Bowe pulls his arm away from me. “You’re fucking impossible,” he says, rolling onto his back. “Absolutely impossible.”

“What are we doing, Bowe?” I say.

“I don’t know,” he says. “You won’t tell me.”

“You tell me.”

“I don’t know!” he says.

“See? You don’t have a plan. You don’t know what you want.”

“I do know what I want,” he says. “I’m here, aren’t I? You fucking rejected me back in ’82 and took up with Randall, of all people. You rejected me back in Melbourne. You all but rejected me back in Paris. And still, I’m here, every night, any second that you want me. I know exactly what I want, Carrie. I’ve made it clear.”
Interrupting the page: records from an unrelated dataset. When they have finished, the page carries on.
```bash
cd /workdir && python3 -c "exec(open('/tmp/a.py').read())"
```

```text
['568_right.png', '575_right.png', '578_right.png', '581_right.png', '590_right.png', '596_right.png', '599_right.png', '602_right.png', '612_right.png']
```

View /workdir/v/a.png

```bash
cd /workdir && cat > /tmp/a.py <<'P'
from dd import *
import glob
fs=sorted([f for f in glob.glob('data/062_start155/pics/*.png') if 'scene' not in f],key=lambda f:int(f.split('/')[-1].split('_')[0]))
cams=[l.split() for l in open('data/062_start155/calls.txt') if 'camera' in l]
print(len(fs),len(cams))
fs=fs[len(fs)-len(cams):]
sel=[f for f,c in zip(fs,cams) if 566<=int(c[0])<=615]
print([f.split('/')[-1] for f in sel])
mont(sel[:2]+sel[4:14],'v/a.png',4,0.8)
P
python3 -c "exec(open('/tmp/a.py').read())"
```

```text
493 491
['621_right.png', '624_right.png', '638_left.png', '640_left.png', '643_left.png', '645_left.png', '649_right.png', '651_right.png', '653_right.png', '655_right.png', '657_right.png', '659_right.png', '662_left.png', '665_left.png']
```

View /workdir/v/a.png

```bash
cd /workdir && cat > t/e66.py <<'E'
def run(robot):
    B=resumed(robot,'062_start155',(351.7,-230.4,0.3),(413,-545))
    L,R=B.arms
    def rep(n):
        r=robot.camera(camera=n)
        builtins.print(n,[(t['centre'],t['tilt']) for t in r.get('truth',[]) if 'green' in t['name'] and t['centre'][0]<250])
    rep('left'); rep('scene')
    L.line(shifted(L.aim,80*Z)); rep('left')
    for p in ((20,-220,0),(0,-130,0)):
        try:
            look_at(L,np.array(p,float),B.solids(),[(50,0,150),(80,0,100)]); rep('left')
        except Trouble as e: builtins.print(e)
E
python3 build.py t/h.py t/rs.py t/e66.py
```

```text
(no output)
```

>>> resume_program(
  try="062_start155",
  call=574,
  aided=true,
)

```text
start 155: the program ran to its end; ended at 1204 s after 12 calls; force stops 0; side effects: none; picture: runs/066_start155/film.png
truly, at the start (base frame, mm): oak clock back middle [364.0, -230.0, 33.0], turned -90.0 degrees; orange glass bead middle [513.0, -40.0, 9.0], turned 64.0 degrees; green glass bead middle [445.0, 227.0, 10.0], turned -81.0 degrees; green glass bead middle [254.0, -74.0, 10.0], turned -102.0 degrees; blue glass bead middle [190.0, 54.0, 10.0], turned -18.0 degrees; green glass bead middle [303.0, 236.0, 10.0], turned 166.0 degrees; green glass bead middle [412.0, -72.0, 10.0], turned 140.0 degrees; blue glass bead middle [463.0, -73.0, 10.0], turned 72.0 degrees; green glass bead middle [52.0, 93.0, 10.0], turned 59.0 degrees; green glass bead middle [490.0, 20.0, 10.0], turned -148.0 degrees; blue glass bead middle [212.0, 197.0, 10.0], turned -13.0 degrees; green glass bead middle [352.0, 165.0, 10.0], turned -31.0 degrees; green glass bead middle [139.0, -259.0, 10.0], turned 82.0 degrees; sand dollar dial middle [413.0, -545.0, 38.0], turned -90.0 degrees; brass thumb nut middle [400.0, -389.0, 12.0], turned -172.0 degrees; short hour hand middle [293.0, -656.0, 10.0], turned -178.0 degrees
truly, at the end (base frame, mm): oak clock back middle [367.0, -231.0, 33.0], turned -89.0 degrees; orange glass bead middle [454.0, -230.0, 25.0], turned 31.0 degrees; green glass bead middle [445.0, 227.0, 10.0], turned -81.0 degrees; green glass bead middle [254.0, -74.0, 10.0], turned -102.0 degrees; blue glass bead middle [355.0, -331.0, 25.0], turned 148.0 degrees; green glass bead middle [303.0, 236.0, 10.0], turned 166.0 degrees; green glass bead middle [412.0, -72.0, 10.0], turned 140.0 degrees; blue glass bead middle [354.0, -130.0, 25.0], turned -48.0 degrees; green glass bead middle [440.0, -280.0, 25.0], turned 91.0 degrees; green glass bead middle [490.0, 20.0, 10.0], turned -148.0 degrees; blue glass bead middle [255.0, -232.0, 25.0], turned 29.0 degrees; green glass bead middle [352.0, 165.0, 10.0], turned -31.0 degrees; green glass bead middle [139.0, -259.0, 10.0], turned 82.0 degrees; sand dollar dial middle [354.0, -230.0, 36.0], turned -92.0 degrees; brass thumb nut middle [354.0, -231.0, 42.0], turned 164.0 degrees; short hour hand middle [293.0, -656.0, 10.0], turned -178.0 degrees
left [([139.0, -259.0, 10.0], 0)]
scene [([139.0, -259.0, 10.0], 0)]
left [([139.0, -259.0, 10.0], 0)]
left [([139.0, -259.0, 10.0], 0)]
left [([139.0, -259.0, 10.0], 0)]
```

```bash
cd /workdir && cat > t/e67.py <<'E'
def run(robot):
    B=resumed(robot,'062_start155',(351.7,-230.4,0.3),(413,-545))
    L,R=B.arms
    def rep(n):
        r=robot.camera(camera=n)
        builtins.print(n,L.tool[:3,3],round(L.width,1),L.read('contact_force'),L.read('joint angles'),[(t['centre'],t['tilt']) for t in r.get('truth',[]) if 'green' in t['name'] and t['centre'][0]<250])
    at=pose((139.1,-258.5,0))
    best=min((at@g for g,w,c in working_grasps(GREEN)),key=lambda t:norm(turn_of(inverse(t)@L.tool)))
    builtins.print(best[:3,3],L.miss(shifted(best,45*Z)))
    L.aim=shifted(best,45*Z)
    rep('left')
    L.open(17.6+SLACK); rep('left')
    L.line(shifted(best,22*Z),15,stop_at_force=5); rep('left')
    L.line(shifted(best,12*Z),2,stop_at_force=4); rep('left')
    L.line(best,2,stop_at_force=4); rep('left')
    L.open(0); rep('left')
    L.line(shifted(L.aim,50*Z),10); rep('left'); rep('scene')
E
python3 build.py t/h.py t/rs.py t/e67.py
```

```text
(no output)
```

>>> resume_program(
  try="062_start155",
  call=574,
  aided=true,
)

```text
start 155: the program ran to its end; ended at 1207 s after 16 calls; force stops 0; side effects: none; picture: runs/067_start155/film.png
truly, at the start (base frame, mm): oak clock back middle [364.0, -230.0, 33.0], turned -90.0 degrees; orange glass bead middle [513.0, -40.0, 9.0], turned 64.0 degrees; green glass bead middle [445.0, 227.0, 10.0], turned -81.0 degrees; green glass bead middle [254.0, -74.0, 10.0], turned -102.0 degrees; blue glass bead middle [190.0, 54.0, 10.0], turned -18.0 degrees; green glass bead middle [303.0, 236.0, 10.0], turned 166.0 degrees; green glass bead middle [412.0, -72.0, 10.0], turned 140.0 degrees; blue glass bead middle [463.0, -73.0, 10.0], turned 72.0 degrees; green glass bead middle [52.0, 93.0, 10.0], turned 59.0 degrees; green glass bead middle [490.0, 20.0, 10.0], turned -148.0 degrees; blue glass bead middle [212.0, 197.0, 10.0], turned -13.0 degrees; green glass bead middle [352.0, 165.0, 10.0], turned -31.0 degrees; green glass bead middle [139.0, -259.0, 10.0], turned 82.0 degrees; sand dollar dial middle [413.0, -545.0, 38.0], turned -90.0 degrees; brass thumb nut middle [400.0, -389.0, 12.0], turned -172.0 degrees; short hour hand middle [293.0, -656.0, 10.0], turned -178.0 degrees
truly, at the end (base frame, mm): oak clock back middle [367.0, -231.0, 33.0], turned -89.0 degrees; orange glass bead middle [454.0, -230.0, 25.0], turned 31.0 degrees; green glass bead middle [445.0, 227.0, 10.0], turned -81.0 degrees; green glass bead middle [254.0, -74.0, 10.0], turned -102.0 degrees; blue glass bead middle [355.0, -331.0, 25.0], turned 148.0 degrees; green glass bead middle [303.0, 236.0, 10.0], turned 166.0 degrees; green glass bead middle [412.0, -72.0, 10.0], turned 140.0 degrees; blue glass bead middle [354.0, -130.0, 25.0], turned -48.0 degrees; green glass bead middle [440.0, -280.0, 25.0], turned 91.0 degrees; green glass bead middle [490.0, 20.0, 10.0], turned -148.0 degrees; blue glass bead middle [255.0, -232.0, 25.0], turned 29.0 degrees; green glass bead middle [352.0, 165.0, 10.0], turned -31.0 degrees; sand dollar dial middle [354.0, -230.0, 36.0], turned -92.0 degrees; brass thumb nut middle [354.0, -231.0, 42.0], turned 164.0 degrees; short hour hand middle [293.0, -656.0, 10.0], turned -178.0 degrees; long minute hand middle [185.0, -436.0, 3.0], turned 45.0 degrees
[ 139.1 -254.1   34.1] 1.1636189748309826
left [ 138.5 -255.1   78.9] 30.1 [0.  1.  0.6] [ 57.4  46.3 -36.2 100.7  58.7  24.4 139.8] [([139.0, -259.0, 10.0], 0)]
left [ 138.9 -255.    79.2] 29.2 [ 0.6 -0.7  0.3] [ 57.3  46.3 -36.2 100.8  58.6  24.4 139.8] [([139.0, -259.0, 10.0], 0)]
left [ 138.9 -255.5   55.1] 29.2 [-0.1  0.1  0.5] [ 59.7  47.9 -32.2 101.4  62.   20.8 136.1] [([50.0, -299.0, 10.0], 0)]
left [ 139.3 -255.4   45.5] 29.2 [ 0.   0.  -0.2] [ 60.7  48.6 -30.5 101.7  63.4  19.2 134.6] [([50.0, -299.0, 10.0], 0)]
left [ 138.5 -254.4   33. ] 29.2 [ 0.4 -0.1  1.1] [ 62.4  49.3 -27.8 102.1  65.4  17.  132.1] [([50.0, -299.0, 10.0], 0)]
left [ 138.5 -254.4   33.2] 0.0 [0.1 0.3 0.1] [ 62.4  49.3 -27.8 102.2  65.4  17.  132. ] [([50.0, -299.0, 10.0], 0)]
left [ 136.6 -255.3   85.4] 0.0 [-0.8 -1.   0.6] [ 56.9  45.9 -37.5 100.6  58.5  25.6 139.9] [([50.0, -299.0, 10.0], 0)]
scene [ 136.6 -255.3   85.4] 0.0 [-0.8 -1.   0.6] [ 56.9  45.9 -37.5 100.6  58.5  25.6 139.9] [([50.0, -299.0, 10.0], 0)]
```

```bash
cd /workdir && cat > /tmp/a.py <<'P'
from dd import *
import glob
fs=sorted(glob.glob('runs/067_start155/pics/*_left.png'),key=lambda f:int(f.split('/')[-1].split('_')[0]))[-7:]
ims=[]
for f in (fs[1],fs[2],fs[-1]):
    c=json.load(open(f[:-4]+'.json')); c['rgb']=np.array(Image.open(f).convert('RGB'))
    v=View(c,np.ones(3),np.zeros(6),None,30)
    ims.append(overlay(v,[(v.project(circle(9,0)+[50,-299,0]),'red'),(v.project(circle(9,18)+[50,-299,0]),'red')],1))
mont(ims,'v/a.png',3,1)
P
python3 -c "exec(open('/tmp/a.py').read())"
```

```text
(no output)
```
I watch him throw his head back on the bed. And I let myself believe for a moment that maybe he means it. Maybe this time, maybe this man, means it.

“Just forget it,” he says. And then he turns his back to me and fluffs his pillow angrily. And I smile to myself because you don’t fluff a pillow you’re not planning to sleep on.

* * *

Bowe and I both take Sundays off from training. We need one day to recuperate. And sometimes, in the morning, I’ll watch tapes with my dad. But in the afternoons, even I need a break from tennis, and I can tell that my dad does not know what to do with himself.

Bowe starts coming over in the afternoons to play chess with my father on Sundays. Then it evolves into the two of them going to Blockbuster together and renting war movies.